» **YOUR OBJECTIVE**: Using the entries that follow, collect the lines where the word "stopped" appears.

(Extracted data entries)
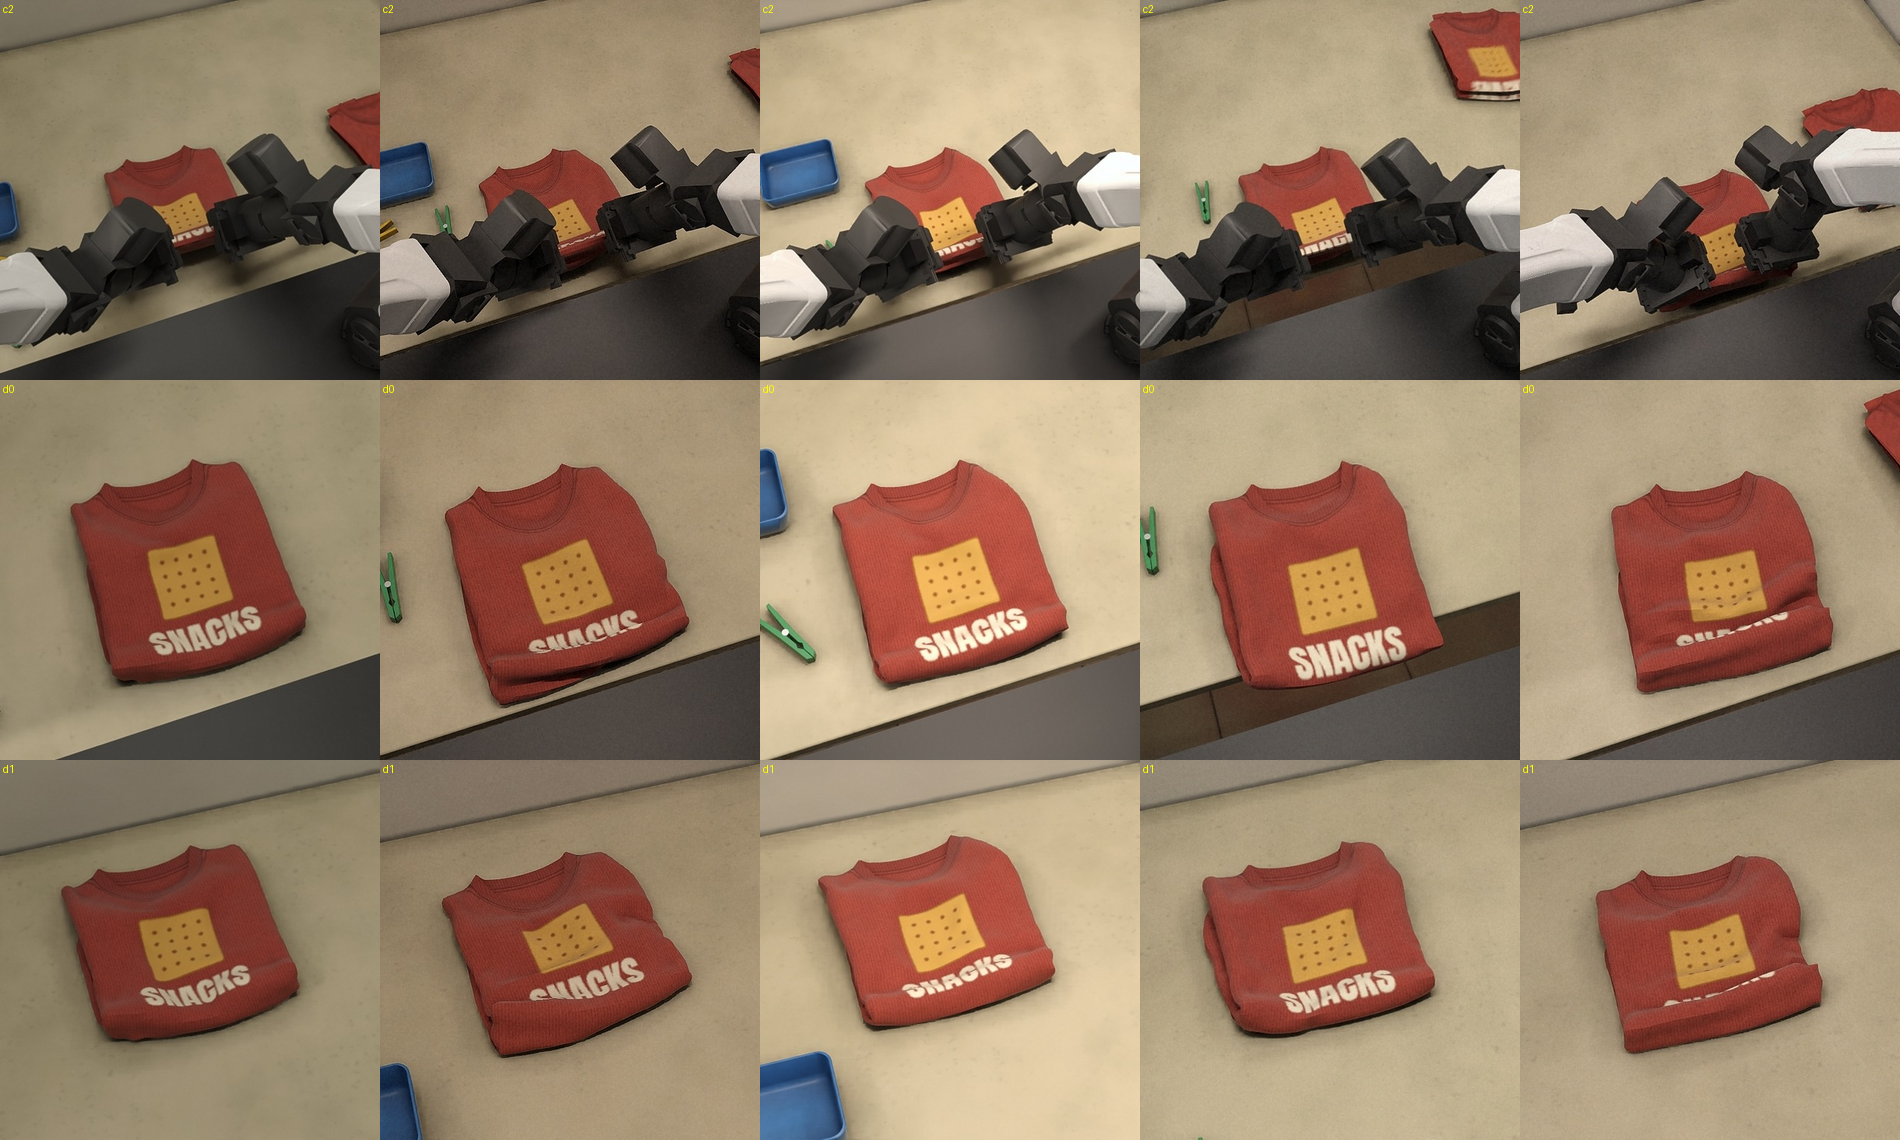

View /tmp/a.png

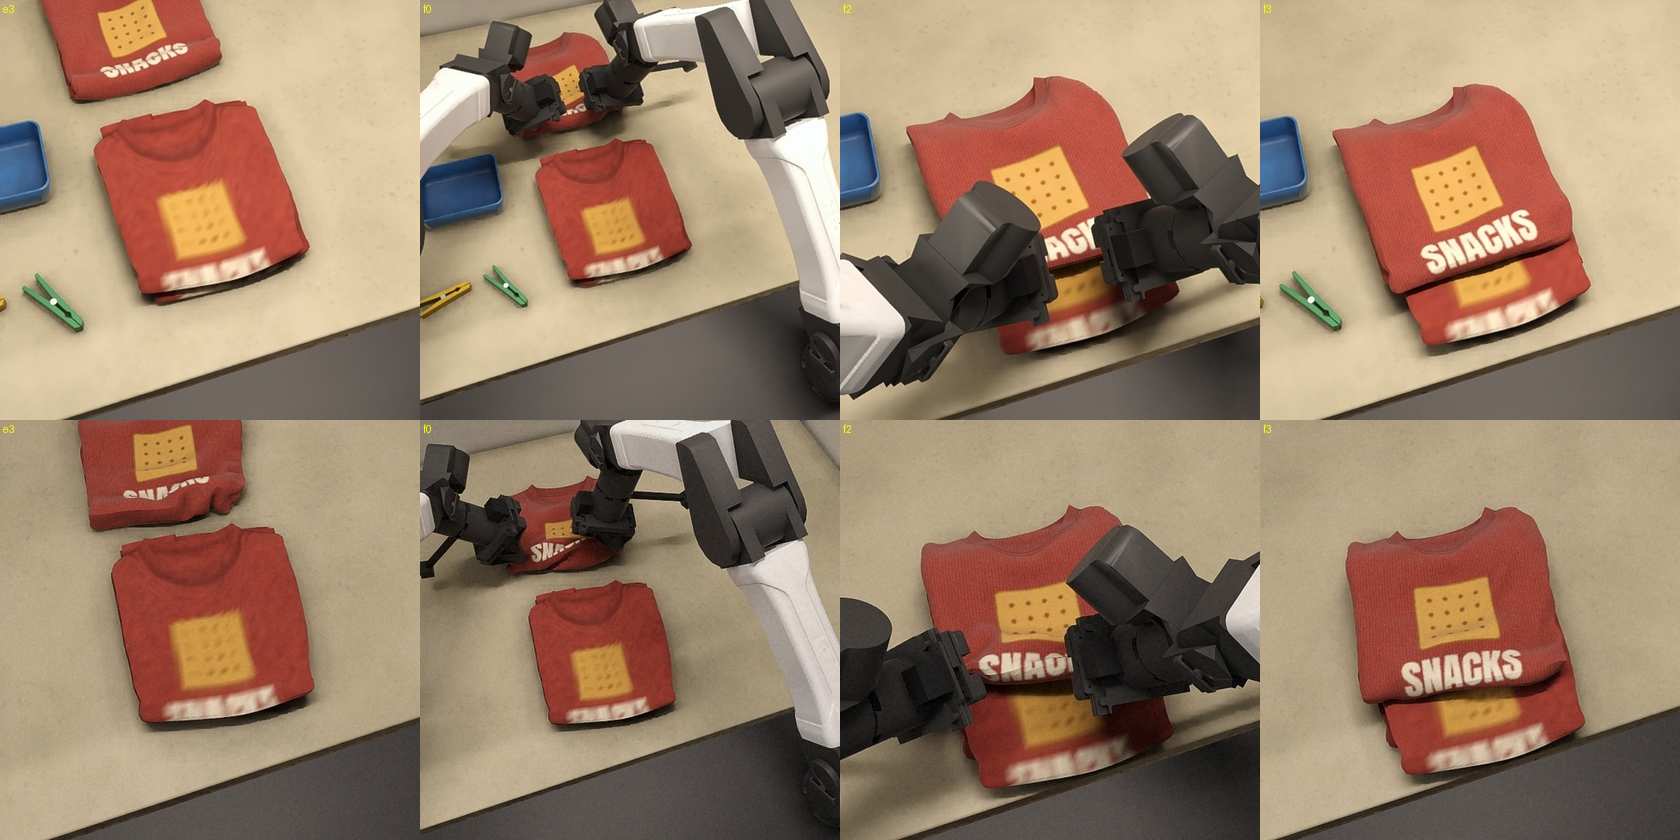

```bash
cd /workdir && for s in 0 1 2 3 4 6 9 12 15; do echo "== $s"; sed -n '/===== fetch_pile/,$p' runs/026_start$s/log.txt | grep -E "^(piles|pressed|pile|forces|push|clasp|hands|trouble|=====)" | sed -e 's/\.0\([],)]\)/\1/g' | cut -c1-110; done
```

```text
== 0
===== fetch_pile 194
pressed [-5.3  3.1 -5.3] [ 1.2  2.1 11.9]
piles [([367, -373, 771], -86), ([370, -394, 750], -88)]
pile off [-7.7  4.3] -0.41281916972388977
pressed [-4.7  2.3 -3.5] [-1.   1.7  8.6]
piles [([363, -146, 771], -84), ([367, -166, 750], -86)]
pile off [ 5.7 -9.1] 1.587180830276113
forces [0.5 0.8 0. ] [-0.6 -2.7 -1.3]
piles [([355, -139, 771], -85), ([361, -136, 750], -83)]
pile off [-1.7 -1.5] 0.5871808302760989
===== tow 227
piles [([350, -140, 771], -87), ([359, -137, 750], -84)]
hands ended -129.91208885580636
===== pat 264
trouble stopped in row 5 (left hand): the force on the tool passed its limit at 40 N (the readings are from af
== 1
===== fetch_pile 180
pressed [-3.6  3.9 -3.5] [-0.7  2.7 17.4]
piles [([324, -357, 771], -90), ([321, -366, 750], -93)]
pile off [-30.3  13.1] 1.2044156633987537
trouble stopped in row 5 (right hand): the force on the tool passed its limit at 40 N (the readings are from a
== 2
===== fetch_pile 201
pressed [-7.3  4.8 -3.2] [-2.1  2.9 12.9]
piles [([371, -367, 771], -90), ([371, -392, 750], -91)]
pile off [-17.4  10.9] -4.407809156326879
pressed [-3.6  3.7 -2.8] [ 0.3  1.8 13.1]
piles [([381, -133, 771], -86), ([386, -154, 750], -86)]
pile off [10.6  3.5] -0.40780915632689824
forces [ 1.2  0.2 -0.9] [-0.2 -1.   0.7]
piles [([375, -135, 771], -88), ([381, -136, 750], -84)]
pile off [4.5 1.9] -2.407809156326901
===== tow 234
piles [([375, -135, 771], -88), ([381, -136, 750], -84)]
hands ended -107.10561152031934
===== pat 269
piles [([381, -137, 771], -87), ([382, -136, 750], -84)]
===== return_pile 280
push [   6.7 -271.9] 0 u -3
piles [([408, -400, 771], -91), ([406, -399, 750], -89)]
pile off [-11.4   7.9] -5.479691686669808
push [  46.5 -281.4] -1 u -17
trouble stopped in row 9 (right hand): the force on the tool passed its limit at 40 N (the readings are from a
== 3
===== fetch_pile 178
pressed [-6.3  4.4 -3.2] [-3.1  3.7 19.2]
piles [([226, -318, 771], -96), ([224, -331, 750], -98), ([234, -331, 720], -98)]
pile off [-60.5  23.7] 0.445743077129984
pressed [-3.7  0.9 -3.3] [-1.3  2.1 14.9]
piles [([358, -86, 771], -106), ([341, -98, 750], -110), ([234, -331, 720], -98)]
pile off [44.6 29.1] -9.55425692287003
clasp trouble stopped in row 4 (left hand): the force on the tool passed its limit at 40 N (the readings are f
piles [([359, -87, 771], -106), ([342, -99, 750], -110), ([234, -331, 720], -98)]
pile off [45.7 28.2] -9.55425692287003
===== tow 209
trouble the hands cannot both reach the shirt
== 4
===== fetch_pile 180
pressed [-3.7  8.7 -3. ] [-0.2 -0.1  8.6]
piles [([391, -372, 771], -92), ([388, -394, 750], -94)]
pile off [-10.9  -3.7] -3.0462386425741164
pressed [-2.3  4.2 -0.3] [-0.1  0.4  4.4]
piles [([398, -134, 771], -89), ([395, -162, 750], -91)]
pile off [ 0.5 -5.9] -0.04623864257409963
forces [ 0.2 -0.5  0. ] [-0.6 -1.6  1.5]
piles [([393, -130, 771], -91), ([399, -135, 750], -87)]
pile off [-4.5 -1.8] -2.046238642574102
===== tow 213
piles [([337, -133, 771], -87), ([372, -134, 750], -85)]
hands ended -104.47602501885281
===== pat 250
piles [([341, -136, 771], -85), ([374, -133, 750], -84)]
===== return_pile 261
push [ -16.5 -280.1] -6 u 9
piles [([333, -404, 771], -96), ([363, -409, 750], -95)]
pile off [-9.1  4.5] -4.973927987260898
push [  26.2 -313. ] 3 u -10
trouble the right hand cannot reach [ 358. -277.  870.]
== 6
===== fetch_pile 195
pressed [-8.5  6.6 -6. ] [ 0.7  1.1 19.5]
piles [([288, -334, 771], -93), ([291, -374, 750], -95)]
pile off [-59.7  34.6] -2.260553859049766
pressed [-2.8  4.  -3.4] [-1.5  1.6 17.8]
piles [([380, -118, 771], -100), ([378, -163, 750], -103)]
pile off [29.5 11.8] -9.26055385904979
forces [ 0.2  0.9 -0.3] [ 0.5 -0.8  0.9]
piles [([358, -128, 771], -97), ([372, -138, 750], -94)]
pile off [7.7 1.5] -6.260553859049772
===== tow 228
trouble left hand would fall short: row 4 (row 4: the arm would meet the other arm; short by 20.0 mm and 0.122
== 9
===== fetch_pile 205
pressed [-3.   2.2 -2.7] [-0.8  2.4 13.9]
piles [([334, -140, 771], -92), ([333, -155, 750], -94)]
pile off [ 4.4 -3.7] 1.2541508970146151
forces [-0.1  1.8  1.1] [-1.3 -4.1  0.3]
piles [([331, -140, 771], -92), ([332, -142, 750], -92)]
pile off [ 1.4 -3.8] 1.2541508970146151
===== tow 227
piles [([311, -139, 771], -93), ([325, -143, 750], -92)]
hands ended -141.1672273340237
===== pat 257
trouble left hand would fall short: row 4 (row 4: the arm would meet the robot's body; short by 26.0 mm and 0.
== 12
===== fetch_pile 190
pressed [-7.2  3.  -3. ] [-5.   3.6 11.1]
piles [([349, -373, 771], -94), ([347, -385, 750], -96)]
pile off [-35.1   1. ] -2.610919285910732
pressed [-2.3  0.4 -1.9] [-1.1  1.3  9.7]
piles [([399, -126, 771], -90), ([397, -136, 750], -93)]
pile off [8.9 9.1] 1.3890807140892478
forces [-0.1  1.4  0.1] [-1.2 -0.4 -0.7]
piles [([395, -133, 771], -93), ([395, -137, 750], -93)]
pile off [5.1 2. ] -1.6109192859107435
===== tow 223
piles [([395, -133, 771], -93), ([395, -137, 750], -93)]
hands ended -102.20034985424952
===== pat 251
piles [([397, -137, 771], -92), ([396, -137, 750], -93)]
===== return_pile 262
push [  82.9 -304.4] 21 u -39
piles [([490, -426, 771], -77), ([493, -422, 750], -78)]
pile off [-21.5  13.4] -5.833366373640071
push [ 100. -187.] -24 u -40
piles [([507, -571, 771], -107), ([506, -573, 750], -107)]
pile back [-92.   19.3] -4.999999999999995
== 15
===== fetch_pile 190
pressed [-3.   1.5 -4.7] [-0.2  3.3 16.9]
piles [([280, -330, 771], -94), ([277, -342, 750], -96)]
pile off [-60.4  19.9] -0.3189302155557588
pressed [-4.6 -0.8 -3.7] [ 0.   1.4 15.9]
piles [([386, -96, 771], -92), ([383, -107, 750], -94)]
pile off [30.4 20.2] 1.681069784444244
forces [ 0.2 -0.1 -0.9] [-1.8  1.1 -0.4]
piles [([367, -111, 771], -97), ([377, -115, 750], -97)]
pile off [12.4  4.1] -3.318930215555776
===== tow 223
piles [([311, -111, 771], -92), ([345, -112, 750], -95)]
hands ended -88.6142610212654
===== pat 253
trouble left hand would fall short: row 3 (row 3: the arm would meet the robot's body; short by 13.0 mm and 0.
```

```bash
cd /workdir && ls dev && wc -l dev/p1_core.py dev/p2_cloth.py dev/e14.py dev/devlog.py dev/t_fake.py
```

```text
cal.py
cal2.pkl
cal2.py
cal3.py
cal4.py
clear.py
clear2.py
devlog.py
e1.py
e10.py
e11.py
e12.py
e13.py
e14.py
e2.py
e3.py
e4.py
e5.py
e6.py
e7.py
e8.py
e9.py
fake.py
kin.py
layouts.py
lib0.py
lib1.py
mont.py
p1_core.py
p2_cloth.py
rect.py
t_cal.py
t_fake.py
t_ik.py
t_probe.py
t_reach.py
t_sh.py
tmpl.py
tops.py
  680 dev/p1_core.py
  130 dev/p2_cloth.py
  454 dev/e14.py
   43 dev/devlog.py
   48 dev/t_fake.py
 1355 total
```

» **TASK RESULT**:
trouble stopped in row 5 (left hand): the force on the tool passed its limit at 40 N (the readings are from af
trouble stopped in row 5 (right hand): the force on the tool passed its limit at 40 N (the readings are from a
trouble stopped in row 9 (right hand): the force on the tool passed its limit at 40 N (the readings are from a
clasp trouble stopped in row 4 (left hand): the force on the tool passed its limit at 40 N (the readings are f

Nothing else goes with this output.